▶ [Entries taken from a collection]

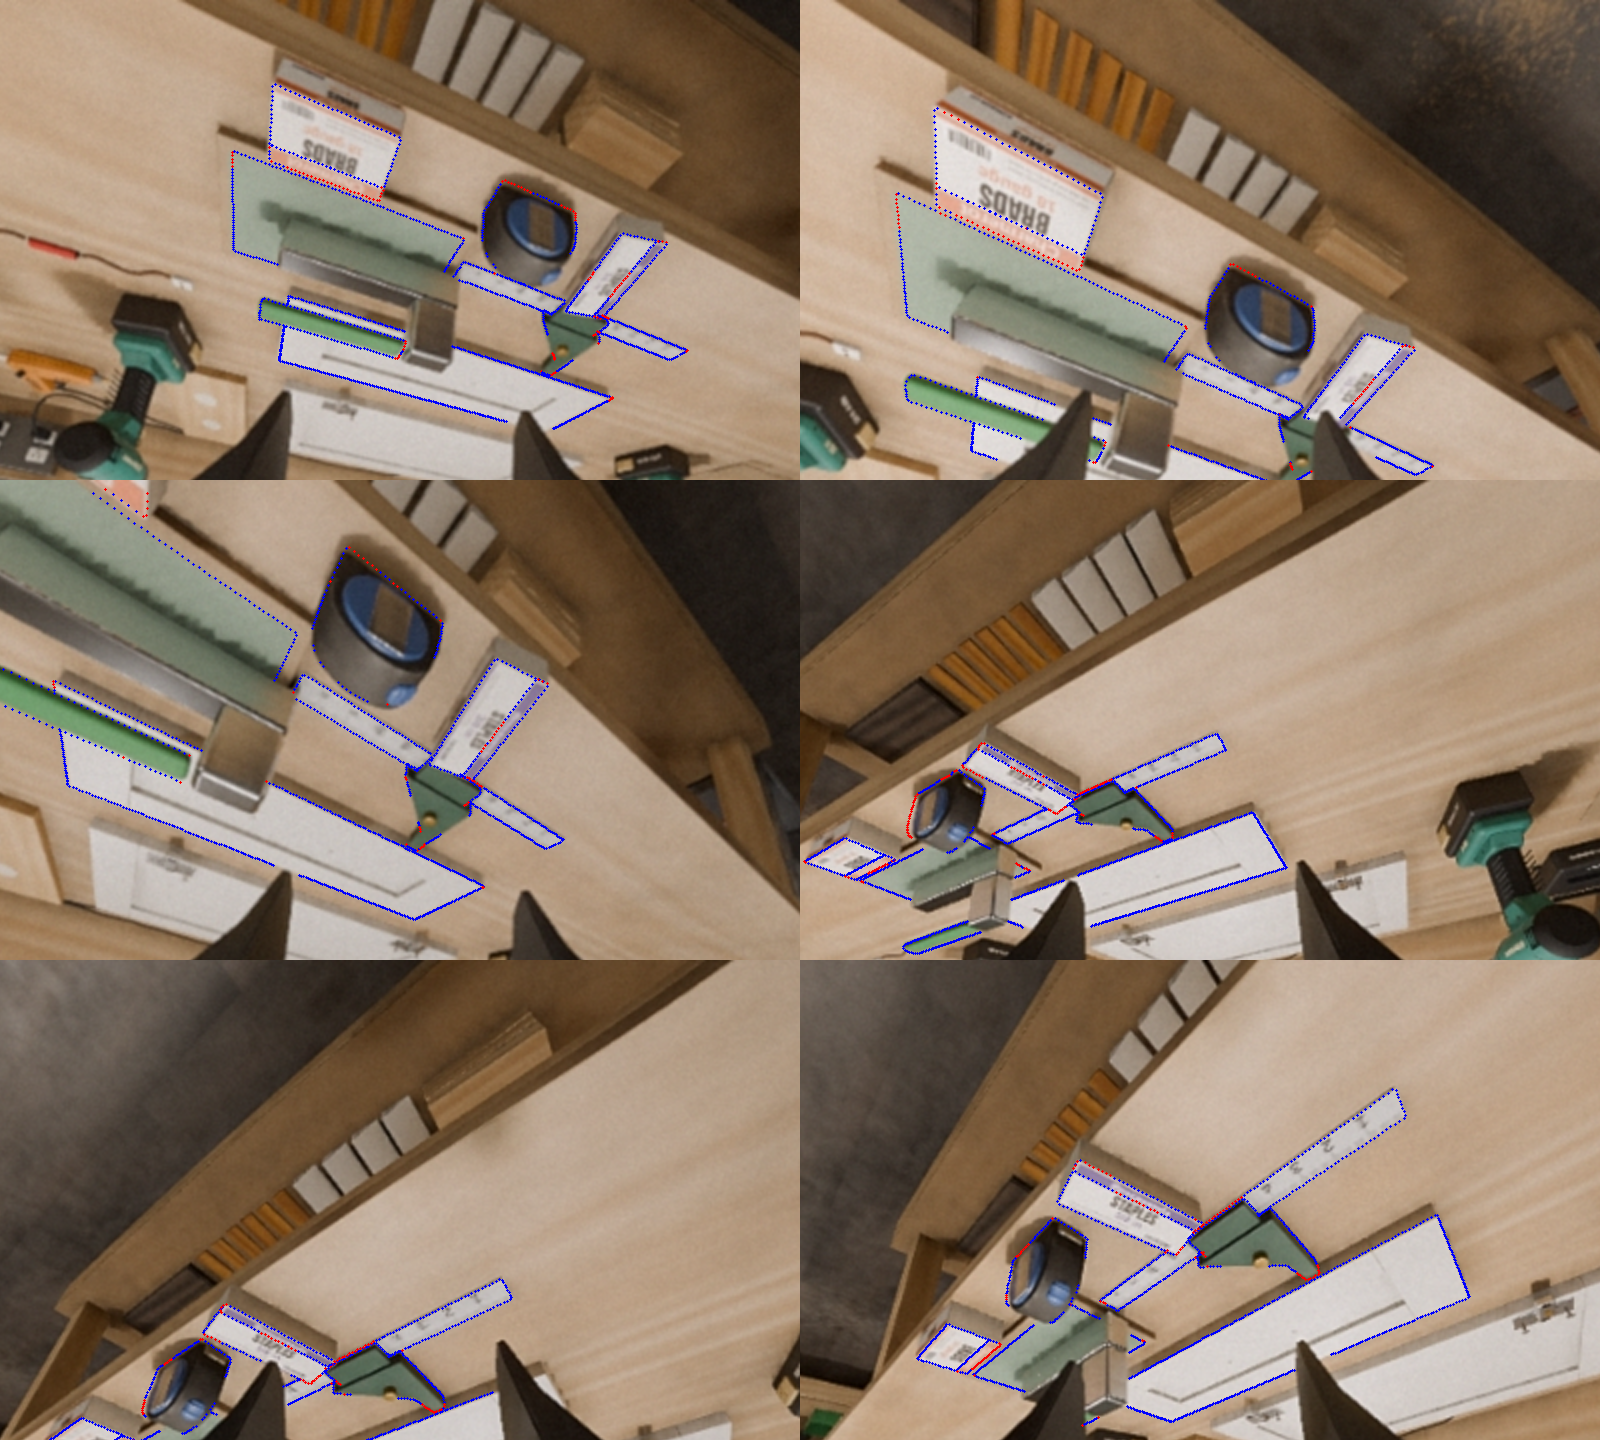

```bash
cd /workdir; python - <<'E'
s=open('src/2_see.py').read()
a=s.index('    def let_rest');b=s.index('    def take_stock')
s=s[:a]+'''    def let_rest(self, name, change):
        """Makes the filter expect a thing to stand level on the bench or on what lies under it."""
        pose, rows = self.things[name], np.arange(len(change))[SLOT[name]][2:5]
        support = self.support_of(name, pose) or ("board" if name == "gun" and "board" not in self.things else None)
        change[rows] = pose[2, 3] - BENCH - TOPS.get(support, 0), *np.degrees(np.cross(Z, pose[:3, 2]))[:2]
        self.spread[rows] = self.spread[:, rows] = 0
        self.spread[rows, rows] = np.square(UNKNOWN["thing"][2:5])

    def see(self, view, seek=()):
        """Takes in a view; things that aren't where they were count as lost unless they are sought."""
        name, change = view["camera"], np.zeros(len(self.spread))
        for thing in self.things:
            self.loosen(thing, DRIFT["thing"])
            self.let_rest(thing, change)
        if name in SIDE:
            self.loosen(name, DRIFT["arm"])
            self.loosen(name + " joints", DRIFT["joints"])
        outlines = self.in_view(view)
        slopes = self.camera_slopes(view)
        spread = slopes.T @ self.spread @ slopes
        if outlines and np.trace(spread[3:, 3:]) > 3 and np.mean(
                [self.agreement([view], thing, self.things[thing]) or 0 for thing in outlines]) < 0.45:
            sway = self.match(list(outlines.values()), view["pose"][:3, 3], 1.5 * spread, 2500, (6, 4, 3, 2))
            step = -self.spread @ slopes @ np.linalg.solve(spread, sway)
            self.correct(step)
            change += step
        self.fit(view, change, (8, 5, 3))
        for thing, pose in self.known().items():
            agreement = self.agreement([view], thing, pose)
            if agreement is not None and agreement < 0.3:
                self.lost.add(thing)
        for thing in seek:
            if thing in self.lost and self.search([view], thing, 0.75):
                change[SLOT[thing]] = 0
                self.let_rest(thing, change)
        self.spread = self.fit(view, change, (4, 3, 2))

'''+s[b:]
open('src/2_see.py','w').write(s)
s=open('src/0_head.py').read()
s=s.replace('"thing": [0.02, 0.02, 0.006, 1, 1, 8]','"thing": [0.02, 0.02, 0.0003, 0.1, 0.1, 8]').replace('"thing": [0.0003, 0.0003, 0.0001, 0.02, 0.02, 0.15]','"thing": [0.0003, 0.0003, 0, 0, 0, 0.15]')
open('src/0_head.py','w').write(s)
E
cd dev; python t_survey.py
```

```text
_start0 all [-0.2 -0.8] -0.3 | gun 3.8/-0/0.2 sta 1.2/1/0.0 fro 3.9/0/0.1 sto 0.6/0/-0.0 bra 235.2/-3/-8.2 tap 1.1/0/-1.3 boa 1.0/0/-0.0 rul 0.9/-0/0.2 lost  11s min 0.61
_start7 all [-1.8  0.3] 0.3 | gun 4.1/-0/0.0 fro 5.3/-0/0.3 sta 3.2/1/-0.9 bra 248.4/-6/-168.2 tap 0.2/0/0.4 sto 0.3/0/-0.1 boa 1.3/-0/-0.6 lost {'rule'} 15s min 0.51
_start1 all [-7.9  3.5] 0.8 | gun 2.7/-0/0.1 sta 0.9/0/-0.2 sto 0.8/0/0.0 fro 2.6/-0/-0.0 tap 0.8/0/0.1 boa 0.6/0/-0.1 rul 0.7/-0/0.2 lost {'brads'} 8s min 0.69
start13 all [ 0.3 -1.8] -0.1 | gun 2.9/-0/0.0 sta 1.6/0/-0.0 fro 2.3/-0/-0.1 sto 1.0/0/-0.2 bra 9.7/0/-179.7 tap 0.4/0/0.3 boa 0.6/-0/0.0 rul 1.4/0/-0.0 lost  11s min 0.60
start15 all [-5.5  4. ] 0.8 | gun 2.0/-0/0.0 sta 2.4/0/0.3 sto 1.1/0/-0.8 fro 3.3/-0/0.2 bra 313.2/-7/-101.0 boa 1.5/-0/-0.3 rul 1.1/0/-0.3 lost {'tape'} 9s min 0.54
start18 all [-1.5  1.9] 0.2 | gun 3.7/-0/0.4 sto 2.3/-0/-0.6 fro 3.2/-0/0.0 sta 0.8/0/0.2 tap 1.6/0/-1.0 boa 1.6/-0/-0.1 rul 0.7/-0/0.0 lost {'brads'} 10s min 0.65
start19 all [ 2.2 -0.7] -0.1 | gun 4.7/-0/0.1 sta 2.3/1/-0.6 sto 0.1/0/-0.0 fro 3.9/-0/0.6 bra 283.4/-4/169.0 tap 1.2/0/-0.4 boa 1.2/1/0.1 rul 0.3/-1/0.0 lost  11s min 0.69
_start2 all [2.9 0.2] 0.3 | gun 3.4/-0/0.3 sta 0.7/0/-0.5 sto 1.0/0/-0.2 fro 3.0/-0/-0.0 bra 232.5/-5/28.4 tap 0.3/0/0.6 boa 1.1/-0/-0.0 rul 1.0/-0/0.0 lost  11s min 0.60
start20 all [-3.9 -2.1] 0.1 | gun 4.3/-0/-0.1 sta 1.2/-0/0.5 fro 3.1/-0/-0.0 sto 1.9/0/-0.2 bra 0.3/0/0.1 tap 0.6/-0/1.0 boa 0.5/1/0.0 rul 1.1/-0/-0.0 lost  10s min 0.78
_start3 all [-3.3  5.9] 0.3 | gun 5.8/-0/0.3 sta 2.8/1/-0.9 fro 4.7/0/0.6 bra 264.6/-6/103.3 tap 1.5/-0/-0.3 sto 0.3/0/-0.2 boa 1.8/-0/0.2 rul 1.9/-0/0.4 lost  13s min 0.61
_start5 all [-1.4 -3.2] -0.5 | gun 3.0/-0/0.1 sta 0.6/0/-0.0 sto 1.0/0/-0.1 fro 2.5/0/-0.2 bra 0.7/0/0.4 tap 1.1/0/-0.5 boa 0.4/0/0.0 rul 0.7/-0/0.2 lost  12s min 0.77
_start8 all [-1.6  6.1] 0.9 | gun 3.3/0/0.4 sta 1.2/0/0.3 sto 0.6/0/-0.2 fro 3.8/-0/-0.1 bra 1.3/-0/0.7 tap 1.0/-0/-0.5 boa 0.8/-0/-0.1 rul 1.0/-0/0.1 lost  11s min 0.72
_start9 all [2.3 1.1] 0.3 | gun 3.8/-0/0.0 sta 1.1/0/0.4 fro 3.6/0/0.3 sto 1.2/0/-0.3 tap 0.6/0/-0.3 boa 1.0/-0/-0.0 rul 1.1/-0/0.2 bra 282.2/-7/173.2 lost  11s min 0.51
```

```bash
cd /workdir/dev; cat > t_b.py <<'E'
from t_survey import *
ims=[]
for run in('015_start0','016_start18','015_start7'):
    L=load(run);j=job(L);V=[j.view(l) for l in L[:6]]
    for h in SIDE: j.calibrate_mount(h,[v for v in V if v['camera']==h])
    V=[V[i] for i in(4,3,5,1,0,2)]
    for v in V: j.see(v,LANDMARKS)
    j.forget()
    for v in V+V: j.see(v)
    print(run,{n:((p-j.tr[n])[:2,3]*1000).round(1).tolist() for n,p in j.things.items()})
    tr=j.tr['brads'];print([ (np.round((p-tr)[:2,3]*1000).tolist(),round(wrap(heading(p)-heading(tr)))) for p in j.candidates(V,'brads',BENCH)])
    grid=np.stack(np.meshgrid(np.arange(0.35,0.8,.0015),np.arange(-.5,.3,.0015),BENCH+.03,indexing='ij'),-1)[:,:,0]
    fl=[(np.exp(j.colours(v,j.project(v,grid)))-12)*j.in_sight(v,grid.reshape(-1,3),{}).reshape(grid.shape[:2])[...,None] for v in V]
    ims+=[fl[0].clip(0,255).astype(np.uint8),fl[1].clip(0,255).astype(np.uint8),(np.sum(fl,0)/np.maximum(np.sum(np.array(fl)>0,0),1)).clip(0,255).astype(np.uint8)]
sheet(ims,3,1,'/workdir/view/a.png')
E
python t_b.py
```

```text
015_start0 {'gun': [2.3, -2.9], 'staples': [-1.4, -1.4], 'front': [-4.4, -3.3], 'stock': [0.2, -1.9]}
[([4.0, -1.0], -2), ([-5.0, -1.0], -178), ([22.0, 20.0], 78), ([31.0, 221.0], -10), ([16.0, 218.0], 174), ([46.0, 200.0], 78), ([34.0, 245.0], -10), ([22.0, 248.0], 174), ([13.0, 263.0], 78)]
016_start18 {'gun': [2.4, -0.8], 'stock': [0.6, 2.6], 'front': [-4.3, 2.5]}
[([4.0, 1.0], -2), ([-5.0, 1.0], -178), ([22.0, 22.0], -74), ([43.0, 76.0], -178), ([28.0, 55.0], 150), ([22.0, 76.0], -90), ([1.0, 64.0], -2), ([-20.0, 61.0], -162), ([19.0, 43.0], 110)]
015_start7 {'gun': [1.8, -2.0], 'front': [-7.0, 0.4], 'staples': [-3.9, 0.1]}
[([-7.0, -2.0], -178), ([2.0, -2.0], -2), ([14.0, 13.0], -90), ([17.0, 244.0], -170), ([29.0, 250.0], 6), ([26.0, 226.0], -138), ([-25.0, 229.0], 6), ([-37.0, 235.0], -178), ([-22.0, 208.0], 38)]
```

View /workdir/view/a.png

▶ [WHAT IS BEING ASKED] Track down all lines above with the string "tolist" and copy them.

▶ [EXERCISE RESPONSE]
    print(run,{n:((p-j.tr[n])[:2,3]*1000).round(1).tolist() for n,p in j.things.items()})
    tr=j.tr['brads'];print([ (np.round((p-tr)[:2,3]*1000).tolist(),round(wrap(heading(p)-heading(tr)))) for p in j.candidates(V,'brads',BENCH)])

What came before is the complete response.